県保健福祉部の担当者は「きょう初めて聞き、えっと思った。救急の対応など今後の状況を、きちんと確認したい」と、驚きを隠さなかった。
(下野新聞、2009年3月28日)
****** 下野新聞、2009年4月6日
周産期搬送受け入れ改善 「3回以上拒否」減少 県内08年
出産前後の周産期救急搬送で、県内医療機関に三回以上受け入れを断られた事例は2008年1年間に9件あったが、前年(12件)より改善したことが5日までの、県消防防災課の調査で分かった。受け入れ円滑化を目指した周産期医療連携センター事業が一定の効果を挙げた、と同課はみている。しかし医療機関が断った最多回数は前年(5回)を上回る7回。かかりつけ医のいない「飛び込み出産」が、救急搬送を難しくしている実態が県内でも顕在化した。
周産期の救急搬送は08年一年間で236件。うち3回断られたのが計6件で4、5、7回は各1件だった。
最多の7回断られた事例は、小山市消防本部管内で起きた。
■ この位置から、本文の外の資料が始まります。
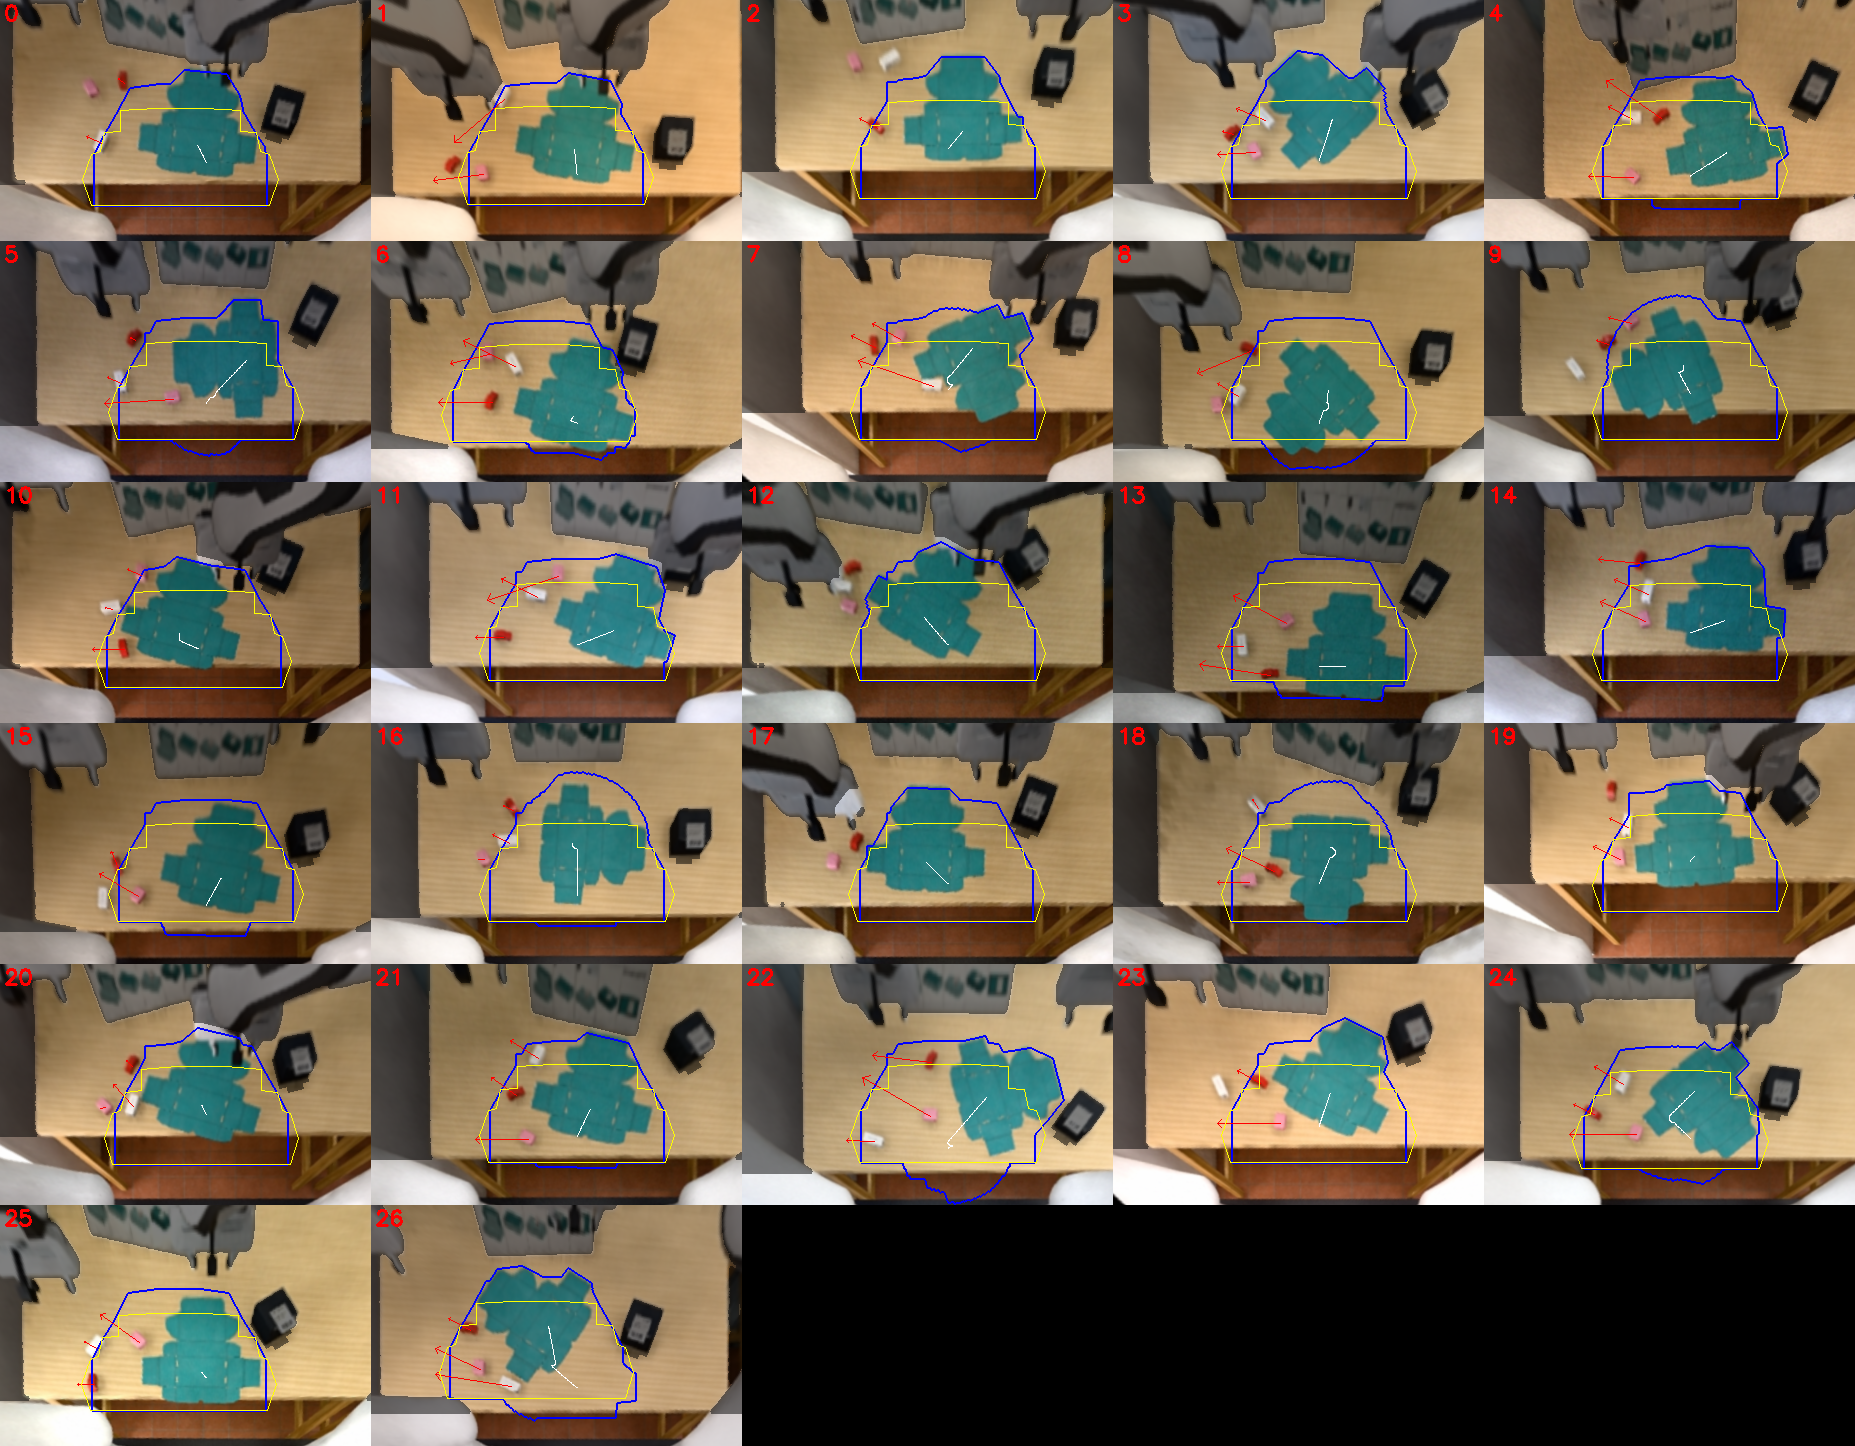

女性は腹痛を訴えたが、救急隊は明らかな陣痛と判断。かかりつけ医はなく、近くの産科医療機関に照会したが、受け入れ先は見つからない。結局、最後のとりでの総合周産期母子医療センターを置く大学病院に搬送した。駆け付けた救急車が現場から動けず、最長の一時間待機した事例も、かかりつけ医がいなかった。
鹿沼市の30代女性が昨年4月、自宅で出産。搬送先が見つからない上、へその緒の処置などでも時間がかかった。最終的に赤ちゃんと共に別の大学病院に搬送された。こうした飛び込み出産は「妊娠週数が分からず、感染症や母体の合併症、未熟児などの問題もあり、地域の病院で受け入れにくい」と、大学病院関係者は指摘する。
奈良県で07年夏、妊婦の受け入れ先が見つからず、救急車内で死産したのも同様の事例だ。
県内市町は無料で妊婦健診が受けられるよう公費負担の回数を引き上げ、国も08年度第2次補正予算で出産までに必要な計14回分を財政措置した。
だが別の大学病院関係者は「お産なんて陣痛が来たら、どこかで産める、と考える人に妊婦健診の公費負担が何回でも関係ない」と悲観的だ。